The composition of the workforce
When I first qualified in 2002 they had a massive international recruitment drive, mainly colleagues from India and the Philippines. I was new to nursing and they were new to the UK. At that time there appeared to be enough staff and then it became worse and worse and worse. It got to the point where the only way they could solve it was by recruiting internationally again. When they first went out looking for international nurses, they were able to pick the best and most experienced people with 10 – 15 years of experience. Later more and more international nurses arrive who have just finished their training or had recently qualified. I think the skill mix on the wards probably hasn’t changed that much, the ratio between nurses and nursing assistants and so on. There has also always been a coming and going of agency staff.

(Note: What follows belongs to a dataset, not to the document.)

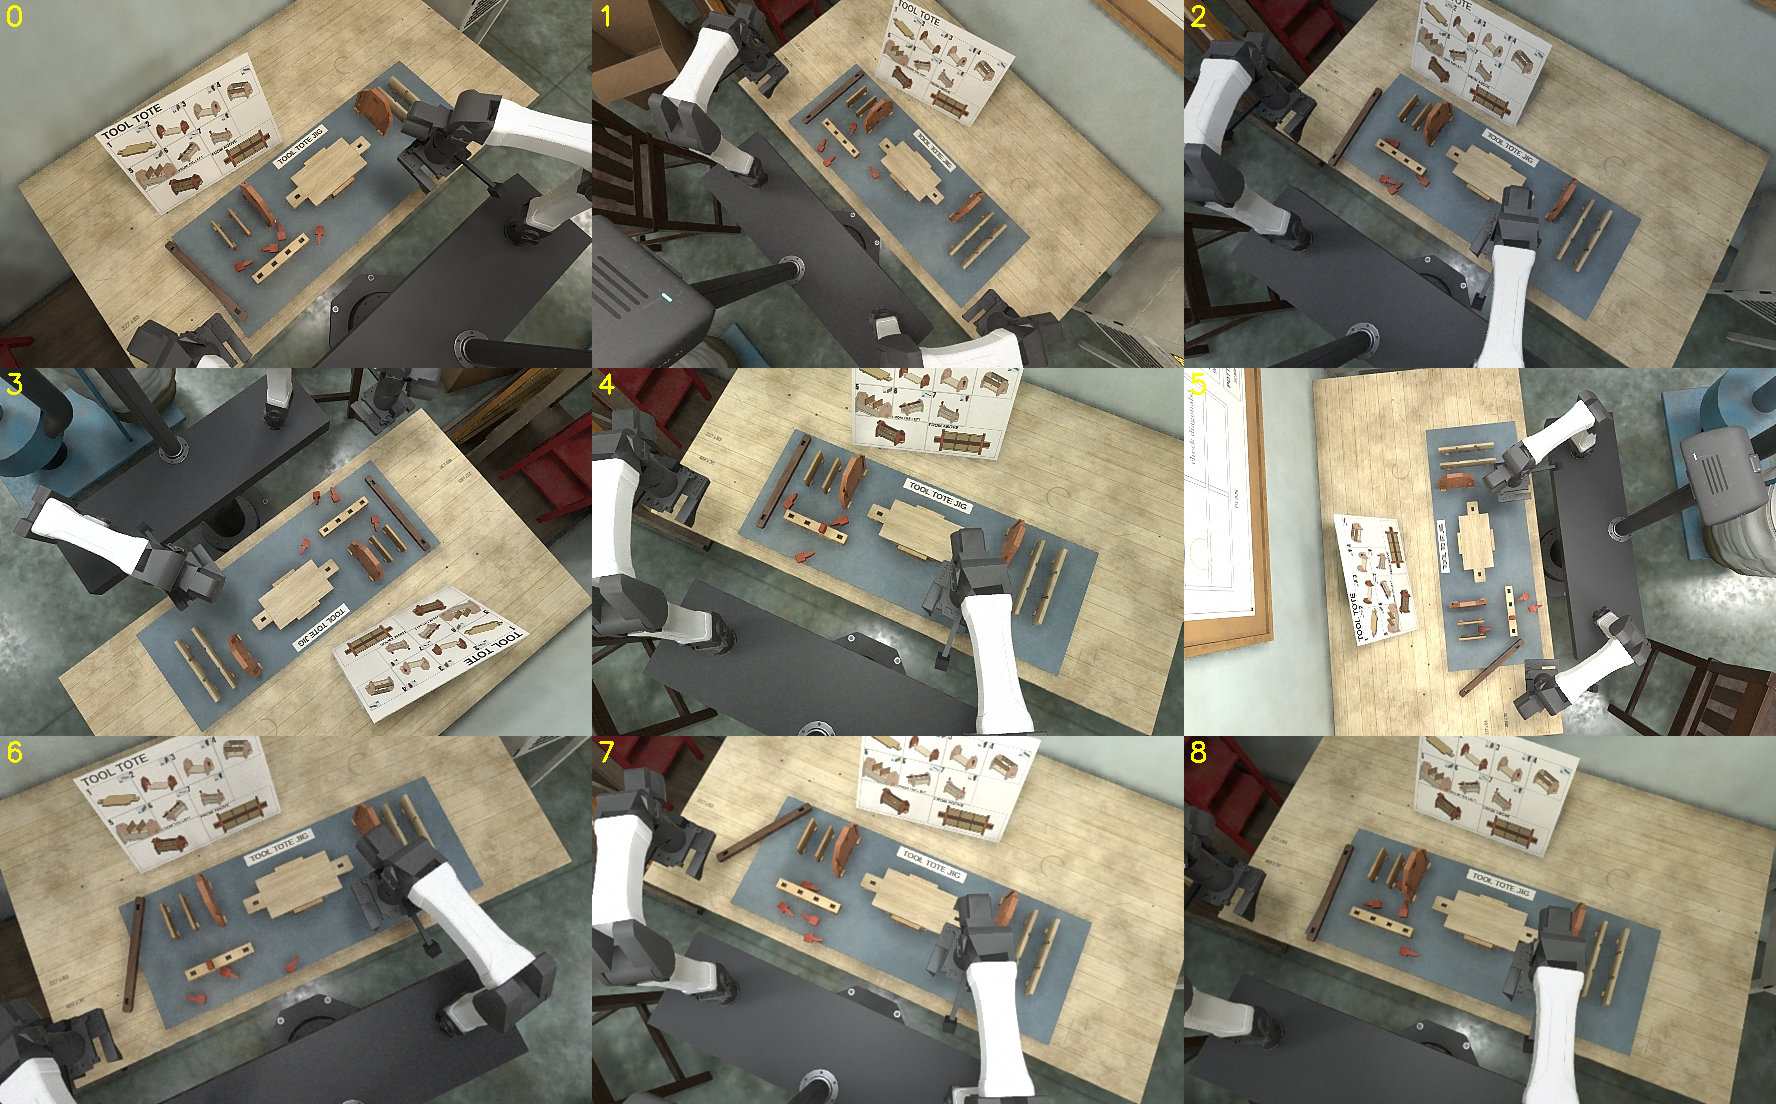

That’s interesting! Would also be good to look at the age composition. At least on the wards at Southmead you don’t see many nurses over 40 years of age. Gender-wise, on the other hand, it seems that things haven’t changed that much since the 1980s – it’s still only around 10 to 12% male nurses.
That’s right, most male nurses come from India and Africa, whereas only very few UK-trained male nurses come in, at least in acute health care. Perhaps men can more easily avoid getting into debt for a qualification that then pays only a medium wage?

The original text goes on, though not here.